The little old woman said this—very firmly, but gently, too—with her arms round his neck and her lips on his forehead. It was the first time the boy had ever heard any one talk like this, and he looked up in surprise—but not in pain, for her sweet manner softened the hardness of her words.



"Now, my Prince,—for you are a prince, and must behave as such,—let us see what we can do; how much I can do for you, or show you how to do for yourself. Where is your traveling-cloak?"



Prince Dolor blushed extremely. "I—I put it away in the cupboard; I suppose it is there still."



"You have never used it; you dislike it?"



He hesitated, no; wishing to be impolite. "Don't you think it's—just a little old and shabby for a prince?"



The old woman laughed—long and loud, though very sweetly.

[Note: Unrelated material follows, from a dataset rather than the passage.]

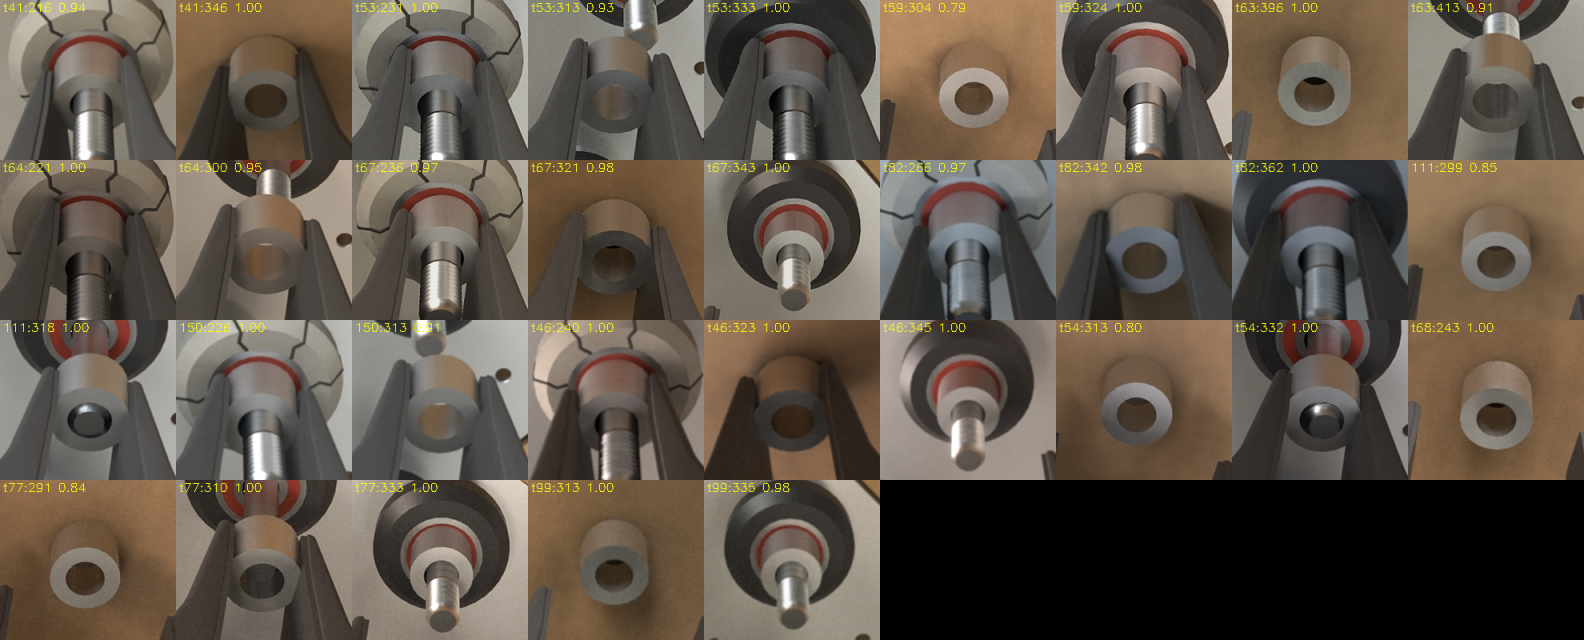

"Prince, indeed! Why, if all the princes in the world craved for it, they couldn't get it, unless I gave it them. Old and shabby! It's the most valuable thing imaginable! Very few ever have it; but I thought I would give it to you, because—because you are different from other people."



"Am I?" said the Prince, and looked first with curiosity, then with a sort of anxiety, into his godmother's face, which was sad and grave, with slow tears beginning to steal down.



She touched his poor little legs. "These are not like those of other little boys."



"Indeed!—my nurse never told me that."



"Very likely not. But it is time you were told; and I tell you, because I love you."



"Tell me what, dear godmother?"



"That you will never be able to walk or run or jump or play—that your life will be quite different from most people's lives; but it may be a very happy life for all that. Do not be afraid."



"I am not afraid," said the boy; but he turned very pale, and his lips began to quiver, though he did not actually cry—he was too old for that, and, perhaps, too proud.



Though not wholly comprehending, he began dimly to guess what his godmother meant. He had never seen any real live boys, but he had seen pictures of them running and jumping; which he had admired and tried hard to imitate but always failed. Now he began to understand why he failed, and that he always should fail—that, in fact, he was not like other little boys; and it was of no use his wishing to do as they did, and play as they played, even if he had had them to play with. His was a separate life, in which he must find out new work and new pleasures for himself.



The sense of THE INEVITABLE, as grown-up people call it—that we cannot have things as we want them to be, but as they are, and that we must learn to bear them and make the best of them—this lesson, which everybody has to learn soon or late—came, alas! sadly soon, to the poor boy. He fought against it for a while, and then, quite overcome, turned and sobbed bitterly in his godmother's arms.